CIA suffered MASSIVE loss of China intelligence assets during Obama administration, including deaths of operatives


If you needed additional proof that President Obama and his foreign policy team, especially Hillary Clinton, were both tone-deaf to national security threats and completely ineffective in dealing with them, this should do it.

As reported by The New York Times on Sunday, the U.S. intelligence community, the CIA in particular, suffered major losses of human intelligence assets at the hands of the Chinese government early in the Obama administration, after the agency had spent years building a spy network in the rising Asian power.

In addition to the discovery by Chinese intelligence of the existence of the extensive American spy network, at least 18 operatives working inside the communist government were identified and killed.

The Times noted:

The Chinese government systematically dismantled CIA spying operations in the country starting in 2010, killing or imprisoning more than a dozen sources over two years and crippling intelligence gathering there for years afterward. 

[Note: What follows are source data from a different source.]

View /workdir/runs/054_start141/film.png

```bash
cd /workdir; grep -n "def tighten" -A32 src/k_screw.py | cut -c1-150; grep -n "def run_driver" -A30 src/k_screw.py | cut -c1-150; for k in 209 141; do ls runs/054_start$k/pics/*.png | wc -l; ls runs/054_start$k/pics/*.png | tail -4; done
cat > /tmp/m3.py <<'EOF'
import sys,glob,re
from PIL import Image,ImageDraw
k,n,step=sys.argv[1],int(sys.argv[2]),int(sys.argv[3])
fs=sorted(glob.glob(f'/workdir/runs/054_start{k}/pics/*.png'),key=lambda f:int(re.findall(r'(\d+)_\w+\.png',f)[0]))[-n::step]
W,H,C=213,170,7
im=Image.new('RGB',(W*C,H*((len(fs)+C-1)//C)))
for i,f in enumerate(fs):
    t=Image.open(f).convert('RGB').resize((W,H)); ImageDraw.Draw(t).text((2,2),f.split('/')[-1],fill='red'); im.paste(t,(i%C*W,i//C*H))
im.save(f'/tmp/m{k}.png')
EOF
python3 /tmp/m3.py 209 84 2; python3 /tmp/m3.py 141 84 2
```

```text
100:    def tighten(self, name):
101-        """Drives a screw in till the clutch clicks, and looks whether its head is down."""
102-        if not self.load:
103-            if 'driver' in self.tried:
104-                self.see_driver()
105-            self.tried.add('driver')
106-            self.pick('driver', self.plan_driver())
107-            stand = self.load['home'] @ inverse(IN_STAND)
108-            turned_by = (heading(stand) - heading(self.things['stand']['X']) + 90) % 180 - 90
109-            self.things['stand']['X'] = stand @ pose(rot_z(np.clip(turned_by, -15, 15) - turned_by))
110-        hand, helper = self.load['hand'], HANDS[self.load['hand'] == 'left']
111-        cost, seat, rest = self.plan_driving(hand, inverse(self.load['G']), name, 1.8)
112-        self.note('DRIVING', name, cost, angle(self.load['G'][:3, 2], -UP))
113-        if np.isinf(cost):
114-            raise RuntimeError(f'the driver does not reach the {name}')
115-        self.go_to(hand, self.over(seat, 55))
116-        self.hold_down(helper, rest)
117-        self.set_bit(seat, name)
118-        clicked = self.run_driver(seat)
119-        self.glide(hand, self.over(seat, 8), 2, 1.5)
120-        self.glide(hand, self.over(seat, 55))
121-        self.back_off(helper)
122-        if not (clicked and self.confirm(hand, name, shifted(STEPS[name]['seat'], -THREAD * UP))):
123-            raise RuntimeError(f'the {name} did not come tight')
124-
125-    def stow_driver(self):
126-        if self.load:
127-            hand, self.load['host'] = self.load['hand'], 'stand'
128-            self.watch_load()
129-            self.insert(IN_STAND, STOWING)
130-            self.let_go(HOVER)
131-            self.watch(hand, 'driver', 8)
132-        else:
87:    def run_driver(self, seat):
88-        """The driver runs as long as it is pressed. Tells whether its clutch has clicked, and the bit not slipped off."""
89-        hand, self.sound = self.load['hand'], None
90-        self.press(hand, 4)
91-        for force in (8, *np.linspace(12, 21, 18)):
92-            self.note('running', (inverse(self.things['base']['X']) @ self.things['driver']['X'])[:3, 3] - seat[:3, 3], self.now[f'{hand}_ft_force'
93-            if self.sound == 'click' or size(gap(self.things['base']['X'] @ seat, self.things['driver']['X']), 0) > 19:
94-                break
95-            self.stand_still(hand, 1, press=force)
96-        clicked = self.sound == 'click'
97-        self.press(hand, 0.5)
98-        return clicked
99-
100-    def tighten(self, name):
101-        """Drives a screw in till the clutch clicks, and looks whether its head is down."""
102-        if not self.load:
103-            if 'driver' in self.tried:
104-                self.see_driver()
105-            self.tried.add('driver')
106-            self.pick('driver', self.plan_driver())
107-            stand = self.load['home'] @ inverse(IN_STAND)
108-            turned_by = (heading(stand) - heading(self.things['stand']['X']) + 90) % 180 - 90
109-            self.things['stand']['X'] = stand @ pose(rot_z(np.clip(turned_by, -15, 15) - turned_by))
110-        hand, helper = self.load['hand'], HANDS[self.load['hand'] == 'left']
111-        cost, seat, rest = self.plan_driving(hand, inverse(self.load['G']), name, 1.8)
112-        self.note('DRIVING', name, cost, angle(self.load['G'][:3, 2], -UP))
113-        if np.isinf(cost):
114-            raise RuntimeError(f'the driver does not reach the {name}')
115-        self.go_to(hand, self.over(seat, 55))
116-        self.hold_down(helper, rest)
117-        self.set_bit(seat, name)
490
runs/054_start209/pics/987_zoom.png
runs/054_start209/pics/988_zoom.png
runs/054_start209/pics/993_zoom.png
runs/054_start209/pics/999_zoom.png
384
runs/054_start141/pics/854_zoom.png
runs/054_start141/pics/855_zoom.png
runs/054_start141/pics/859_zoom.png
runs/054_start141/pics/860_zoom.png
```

Current and former American officials described the intelligence breach as one of the worst in decades. It set off a scramble in Washington’s intelligence and law enforcement agencies to contain the fallout, but investigators were bitterly divided over the cause.

Some in the intelligence community, the paper reported, were convinced that a mole existed within the United States’ top foreign intelligence agency and had betrayed America, while others theorize the Chinese managed to hack the secretive communication system the agency utilized to contact its foreign sources. (Related: Read China disrupted CIA operations during Obama administration, killing informants and crippling intel for years.)

Even now, years after the fact, still no one is sure what happened; only that the CIA lost its ability to reliably track what Beijing was up to.

That said, there is near-universal agreement that the damage caused was substantial. Between late 2010 and the end of 2012, at least 12 CIA sources were identified by the Chinese and killed, American officials told the paper — three of whom said one source was actually executed in front of colleagues in the courtyard of a government building as a warning to others who may have also been working for the CIA.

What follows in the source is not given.